Ia meminta kepada pihak kepolisian untuk segera menindak tegas sepeda motor yang menggunakan knalpot brong.
"Di jalan ini masyarakat sangat terganggu karena kendaraan bising motor bogar, kami tidak merasa tenang. Kami minta tolong kepada Polda Sultra, bagaimana penanggulangannya? Dan bagaimana terkait warga kos-kosan yang menerima tamu di jam 10 malam ke atas, dan tamunya lawan jenis yang belum ada ikatan secara resmi?," ujar Nasrudin sembari bertanya kepada Wakapolda.

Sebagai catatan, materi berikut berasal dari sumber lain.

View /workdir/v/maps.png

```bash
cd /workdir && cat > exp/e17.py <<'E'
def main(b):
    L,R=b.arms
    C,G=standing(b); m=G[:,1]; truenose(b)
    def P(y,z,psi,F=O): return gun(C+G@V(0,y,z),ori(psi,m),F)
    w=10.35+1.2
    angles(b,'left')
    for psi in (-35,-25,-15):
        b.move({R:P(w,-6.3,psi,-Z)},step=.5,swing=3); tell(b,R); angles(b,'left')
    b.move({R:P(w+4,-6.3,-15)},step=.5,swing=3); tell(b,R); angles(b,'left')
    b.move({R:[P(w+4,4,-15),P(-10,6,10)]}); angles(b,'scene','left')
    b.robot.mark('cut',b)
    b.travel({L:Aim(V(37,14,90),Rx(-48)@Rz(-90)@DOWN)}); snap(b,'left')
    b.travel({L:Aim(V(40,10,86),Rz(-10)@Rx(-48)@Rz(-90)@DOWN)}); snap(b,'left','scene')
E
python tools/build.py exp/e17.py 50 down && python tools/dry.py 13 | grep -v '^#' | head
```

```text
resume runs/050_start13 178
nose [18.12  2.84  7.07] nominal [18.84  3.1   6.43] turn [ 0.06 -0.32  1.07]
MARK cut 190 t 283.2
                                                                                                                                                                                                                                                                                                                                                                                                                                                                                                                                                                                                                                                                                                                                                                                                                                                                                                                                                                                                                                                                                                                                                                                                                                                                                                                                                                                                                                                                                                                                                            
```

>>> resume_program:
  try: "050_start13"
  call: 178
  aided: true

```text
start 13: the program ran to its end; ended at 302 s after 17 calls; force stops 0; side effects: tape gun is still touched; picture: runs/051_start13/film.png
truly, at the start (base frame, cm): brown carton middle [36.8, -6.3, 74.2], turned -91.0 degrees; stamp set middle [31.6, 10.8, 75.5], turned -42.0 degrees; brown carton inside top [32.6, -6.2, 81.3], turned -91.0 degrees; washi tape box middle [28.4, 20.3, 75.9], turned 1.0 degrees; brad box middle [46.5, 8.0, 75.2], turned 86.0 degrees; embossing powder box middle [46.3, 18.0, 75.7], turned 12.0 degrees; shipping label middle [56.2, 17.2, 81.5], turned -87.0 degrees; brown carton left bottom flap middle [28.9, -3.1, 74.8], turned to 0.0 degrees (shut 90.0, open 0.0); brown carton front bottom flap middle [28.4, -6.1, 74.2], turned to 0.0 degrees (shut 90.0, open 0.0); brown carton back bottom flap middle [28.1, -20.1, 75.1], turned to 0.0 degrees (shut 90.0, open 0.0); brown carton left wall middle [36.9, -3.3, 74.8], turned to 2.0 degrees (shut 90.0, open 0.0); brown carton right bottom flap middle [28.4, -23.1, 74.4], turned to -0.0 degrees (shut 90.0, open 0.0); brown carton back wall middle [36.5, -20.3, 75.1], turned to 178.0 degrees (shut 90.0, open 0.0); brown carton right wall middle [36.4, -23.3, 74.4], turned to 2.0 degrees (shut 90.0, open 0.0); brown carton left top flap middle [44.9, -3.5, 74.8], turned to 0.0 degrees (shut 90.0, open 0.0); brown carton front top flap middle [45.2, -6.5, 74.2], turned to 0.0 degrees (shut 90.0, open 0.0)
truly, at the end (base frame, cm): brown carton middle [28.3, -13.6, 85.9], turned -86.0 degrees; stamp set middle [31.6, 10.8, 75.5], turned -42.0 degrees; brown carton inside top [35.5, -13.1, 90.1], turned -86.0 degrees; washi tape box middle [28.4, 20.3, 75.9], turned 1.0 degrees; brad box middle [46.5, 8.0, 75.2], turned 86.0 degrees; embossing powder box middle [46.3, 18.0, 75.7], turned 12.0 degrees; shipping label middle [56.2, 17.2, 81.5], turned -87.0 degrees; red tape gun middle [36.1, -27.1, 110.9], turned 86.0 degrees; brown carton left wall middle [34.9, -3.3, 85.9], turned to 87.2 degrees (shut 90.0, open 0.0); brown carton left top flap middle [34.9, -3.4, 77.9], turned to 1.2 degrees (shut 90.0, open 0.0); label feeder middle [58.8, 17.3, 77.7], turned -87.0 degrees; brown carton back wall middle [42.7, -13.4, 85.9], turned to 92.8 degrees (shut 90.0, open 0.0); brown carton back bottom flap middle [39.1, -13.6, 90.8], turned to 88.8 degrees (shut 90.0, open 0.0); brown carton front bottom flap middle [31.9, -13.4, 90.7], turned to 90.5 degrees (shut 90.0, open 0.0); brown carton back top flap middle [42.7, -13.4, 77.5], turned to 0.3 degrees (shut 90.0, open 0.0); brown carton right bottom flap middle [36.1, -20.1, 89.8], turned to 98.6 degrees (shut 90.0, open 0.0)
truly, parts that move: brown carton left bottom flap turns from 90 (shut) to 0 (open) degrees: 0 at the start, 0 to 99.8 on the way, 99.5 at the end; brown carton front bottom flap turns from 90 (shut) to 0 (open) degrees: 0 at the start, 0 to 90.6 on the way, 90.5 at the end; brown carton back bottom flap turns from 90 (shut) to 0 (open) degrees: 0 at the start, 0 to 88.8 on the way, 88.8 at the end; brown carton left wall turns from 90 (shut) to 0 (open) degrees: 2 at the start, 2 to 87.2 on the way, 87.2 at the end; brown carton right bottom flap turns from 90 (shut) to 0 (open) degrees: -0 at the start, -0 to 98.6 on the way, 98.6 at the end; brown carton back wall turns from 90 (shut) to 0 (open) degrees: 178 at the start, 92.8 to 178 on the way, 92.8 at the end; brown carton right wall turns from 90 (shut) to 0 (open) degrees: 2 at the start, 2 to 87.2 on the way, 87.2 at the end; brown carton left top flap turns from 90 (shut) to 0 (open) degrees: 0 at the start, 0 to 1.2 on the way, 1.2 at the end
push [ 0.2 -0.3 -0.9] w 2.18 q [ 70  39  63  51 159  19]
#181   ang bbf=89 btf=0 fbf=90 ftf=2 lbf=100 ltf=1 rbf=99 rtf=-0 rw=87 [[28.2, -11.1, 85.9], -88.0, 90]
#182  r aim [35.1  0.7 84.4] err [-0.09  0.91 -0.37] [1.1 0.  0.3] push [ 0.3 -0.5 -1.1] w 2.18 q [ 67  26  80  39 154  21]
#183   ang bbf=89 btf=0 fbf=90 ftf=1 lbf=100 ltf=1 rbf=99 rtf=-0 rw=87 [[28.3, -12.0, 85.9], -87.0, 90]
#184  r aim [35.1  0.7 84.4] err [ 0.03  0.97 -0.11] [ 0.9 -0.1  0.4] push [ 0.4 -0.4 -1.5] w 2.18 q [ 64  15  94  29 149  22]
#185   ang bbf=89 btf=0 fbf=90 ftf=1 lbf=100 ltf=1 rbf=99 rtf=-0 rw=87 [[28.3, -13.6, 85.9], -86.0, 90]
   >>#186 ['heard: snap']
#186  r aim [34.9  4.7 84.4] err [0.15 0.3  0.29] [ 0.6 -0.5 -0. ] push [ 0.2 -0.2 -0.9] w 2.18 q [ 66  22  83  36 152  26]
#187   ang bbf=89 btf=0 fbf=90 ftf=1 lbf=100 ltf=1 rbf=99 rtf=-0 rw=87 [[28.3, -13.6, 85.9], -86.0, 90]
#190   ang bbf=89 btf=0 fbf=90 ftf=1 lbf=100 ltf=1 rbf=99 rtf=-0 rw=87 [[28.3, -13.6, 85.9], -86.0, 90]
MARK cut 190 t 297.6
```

Warga lain bernama Yusuf juga mempertanyakan mengenai maraknya penggunaan narkoba dan begal di Kota Kendari khususnya di lingkungan sekitar tempat tinggal mereka.
"Masalah penanggulangan narkoba, karena ada saya lihat ada orang datang di bawah pohon di wilayah sini katanya buang sampah, tidak lama kemudian ada lagi yang datang korek-korek di tempat situ. Jangan sampai itu hal yang tidak diinginkan. Terus bagaimana penanganannya kalau polisi terlibat?," tanyanya.
Wakapolda Sulawesi Tenggara Brigjen Pol. Waris Agono mengatakan, sudah mendengarkan semua aspirasi dari masyarakat terkait kanalpot bogar. Pihaknya mengaku sudah melakukan penertiban dan menindak tegas oknum-oknum meresahkan warga termasuk begal.